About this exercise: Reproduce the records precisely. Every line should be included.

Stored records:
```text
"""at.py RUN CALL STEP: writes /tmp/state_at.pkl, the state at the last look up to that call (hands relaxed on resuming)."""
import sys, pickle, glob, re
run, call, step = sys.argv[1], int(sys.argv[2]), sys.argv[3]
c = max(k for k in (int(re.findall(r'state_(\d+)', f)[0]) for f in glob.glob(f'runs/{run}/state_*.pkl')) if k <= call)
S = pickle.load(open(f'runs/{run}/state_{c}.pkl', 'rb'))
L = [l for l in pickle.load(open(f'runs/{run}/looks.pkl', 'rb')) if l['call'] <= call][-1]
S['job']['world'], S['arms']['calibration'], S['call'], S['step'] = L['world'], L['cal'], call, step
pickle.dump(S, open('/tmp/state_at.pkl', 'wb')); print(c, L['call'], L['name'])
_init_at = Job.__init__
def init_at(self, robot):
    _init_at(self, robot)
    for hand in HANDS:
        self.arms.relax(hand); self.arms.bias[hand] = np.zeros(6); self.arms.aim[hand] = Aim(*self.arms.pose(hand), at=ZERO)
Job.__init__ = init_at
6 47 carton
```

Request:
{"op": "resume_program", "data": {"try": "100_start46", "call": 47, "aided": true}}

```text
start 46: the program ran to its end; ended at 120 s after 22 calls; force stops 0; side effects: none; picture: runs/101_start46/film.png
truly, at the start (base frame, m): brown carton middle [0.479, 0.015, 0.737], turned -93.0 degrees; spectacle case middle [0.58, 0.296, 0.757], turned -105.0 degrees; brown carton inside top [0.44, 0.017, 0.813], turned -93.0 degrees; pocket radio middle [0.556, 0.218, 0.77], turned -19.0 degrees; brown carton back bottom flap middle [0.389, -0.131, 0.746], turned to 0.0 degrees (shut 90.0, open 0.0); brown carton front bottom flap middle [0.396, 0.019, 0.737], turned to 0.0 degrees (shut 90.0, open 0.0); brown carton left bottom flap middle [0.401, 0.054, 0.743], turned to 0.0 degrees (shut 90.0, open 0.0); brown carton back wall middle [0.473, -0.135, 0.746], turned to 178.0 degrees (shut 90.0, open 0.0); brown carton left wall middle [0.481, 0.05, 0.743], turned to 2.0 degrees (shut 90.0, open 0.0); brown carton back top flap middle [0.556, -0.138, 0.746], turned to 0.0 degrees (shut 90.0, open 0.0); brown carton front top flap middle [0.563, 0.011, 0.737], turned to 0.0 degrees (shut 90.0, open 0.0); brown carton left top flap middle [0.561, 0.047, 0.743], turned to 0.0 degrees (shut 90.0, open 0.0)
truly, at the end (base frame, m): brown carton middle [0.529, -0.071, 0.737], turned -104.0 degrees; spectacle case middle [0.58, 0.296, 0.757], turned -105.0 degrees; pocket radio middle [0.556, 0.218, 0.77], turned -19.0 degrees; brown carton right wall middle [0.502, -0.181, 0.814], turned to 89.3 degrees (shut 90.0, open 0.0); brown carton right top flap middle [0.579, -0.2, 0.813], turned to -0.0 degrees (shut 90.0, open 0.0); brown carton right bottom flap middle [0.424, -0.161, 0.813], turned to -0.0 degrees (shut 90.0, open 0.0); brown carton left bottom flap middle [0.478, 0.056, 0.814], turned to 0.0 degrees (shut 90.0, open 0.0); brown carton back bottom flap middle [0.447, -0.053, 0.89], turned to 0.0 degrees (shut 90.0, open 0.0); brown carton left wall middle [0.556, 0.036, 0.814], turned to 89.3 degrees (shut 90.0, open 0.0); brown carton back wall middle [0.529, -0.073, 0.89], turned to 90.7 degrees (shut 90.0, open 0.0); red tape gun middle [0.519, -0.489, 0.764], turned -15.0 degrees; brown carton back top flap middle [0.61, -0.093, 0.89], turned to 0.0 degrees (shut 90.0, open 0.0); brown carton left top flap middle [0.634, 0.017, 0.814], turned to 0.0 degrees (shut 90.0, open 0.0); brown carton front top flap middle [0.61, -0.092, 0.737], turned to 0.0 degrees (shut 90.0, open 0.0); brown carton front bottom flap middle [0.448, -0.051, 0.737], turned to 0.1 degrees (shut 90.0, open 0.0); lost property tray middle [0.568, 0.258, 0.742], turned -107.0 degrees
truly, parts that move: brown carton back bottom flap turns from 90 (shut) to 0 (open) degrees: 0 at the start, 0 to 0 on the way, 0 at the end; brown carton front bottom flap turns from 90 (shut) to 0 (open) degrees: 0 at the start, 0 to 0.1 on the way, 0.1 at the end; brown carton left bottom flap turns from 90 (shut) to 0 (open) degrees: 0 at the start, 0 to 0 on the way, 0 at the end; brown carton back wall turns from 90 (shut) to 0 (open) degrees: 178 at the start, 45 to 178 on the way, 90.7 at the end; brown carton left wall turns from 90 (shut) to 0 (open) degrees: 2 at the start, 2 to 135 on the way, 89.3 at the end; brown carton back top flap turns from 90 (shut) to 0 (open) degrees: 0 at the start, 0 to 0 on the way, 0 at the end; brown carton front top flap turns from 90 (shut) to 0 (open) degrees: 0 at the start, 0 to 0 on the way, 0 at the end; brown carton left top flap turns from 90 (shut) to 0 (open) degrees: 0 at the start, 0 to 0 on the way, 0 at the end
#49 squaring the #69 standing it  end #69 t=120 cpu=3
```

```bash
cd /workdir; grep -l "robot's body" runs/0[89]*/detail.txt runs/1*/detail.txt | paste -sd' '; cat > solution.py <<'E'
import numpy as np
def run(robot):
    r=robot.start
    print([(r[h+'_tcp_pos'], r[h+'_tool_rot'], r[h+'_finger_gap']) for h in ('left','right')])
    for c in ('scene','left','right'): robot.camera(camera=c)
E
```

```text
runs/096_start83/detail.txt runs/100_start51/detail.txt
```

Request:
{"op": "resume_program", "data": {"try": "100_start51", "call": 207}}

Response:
```text
"""at.py RUN CALL STEP: writes /tmp/state_at.pkl, the state at the last look up to that call (hands relaxed on resuming)."""
import sys, pickle, glob, re
run, call, step = sys.argv[1], int(sys.argv[2]), sys.argv[3]
c = max(k for k in (int(re.findall(r'state_(\d+)', f)[0]) for f in glob.glob(f'runs/{run}/state_*.pkl')) if k <= call)
S = pickle.load(open(f'runs/{run}/state_{c}.pkl', 'rb'))
L = [l for l in pickle.load(open(f'runs/{run}/looks.pkl', 'rb')) if l['call'] <= call][-1]
S['job']['world'], S['arms']['calibration'], S['call'], S['step'] = L['world'], L['cal'], call, step
pickle.dump(S, open('/tmp/state_at.pkl', 'wb')); print(c, L['call'], L['name'])
_init_at = Job.__init__
def init_at(self, robot):
    _init_at(self, robot)
    for hand in HANDS:
        self.arms.relax(hand); self.arms.bias[hand] = np.zeros(6); self.arms.aim[hand] = Aim(*self.arms.pose(hand), at=ZERO)
Job.__init__ = init_at
6 47 carton
```

Request:
{"op": "resume_program", "data": {"try": "100_start46", "call": 47, "aided": true}}

```text
start 46: the program ran to its end; ended at 120 s after 22 calls; force stops 0; side effects: none; picture: runs/101_start46/film.png
truly, at the start (base frame, m): brown carton middle [0.479, 0.015, 0.737], turned -93.0 degrees; spectacle case middle [0.58, 0.296, 0.757], turned -105.0 degrees; brown carton inside top [0.44, 0.017, 0.813], turned -93.0 degrees; pocket radio middle [0.556, 0.218, 0.77], turned -19.0 degrees; brown carton back bottom flap middle [0.389, -0.131, 0.746], turned to 0.0 degrees (shut 90.0, open 0.0); brown carton front bottom flap middle [0.396, 0.019, 0.737], turned to 0.0 degrees (shut 90.0, open 0.0); brown carton left bottom flap middle [0.401, 0.054, 0.743], turned to 0.0 degrees (shut 90.0, open 0.0); brown carton back wall middle [0.473, -0.135, 0.746], turned to 178.0 degrees (shut 90.0, open 0.0); brown carton left wall middle [0.481, 0.05, 0.743], turned to 2.0 degrees (shut 90.0, open 0.0); brown carton back top flap middle [0.556, -0.138, 0.746], turned to 0.0 degrees (shut 90.0, open 0.0); brown carton front top flap middle [0.563, 0.011, 0.737], turned to 0.0 degrees (shut 90.0, open 0.0); brown carton left top flap middle [0.561, 0.047, 0.743], turned to 0.0 degrees (shut 90.0, open 0.0)
truly, at the end (base frame, m): brown carton middle [0.529, -0.071, 0.737], turned -104.0 degrees; spectacle case middle [0.58, 0.296, 0.757], turned -105.0 degrees; pocket radio middle [0.556, 0.218, 0.77], turned -19.0 degrees; brown carton right wall middle [0.502, -0.181, 0.814], turned to 89.3 degrees (shut 90.0, open 0.0); brown carton right top flap middle [0.579, -0.2, 0.813], turned to -0.0 degrees (shut 90.0, open 0.0); brown carton right bottom flap middle [0.424, -0.161, 0.813], turned to -0.0 degrees (shut 90.0, open 0.0); brown carton left bottom flap middle [0.478, 0.056, 0.814], turned to 0.0 degrees (shut 90.0, open 0.0); brown carton back bottom flap middle [0.447, -0.053, 0.89], turned to 0.0 degrees (shut 90.0, open 0.0); brown carton left wall middle [0.556, 0.036, 0.814], turned to 89.3 degrees (shut 90.0, open 0.0); brown carton back wall middle [0.529, -0.073, 0.89], turned to 90.7 degrees (shut 90.0, open 0.0); red tape gun middle [0.519, -0.489, 0.764], turned -15.0 degrees; brown carton back top flap middle [0.61, -0.093, 0.89], turned to 0.0 degrees (shut 90.0, open 0.0); brown carton left top flap middle [0.634, 0.017, 0.814], turned to 0.0 degrees (shut 90.0, open 0.0); brown carton front top flap middle [0.61, -0.092, 0.737], turned to 0.0 degrees (shut 90.0, open 0.0); brown carton front bottom flap middle [0.448, -0.051, 0.737], turned to 0.1 degrees (shut 90.0, open 0.0); lost property tray middle [0.568, 0.258, 0.742], turned -107.0 degrees
truly, parts that move: brown carton back bottom flap turns from 90 (shut) to 0 (open) degrees: 0 at the start, 0 to 0 on the way, 0 at the end; brown carton front bottom flap turns from 90 (shut) to 0 (open) degrees: 0 at the start, 0 to 0.1 on the way, 0.1 at the end; brown carton left bottom flap turns from 90 (shut) to 0 (open) degrees: 0 at the start, 0 to 0 on the way, 0 at the end; brown carton back wall turns from 90 (shut) to 0 (open) degrees: 178 at the start, 45 to 178 on the way, 90.7 at the end; brown carton left wall turns from 90 (shut) to 0 (open) degrees: 2 at the start, 2 to 135 on the way, 89.3 at the end; brown carton back top flap turns from 90 (shut) to 0 (open) degrees: 0 at the start, 0 to 0 on the way, 0 at the end; brown carton front top flap turns from 90 (shut) to 0 (open) degrees: 0 at the start, 0 to 0 on the way, 0 at the end; brown carton left top flap turns from 90 (shut) to 0 (open) degrees: 0 at the start, 0 to 0 on the way, 0 at the end
#49 squaring the #69 standing it  end #69 t=120 cpu=3
```

```bash
cd /workdir; grep -l "robot's body" runs/0[89]*/detail.txt runs/1*/detail.txt | paste -sd' '; cat > solution.py <<'E'
import numpy as np
def run(robot):
    r=robot.start
    print([(r[h+'_tcp_pos'], r[h+'_tool_rot'], r[h+'_finger_gap']) for h in ('left','right')])
    for c in ('scene','left','right'): robot.camera(camera=c)
E
```

```text
runs/096_start83/detail.txt runs/100_start51/detail.txt
```

Request:
{"op": "resume_program", "data": {"try": "100_start51", "call": 207}}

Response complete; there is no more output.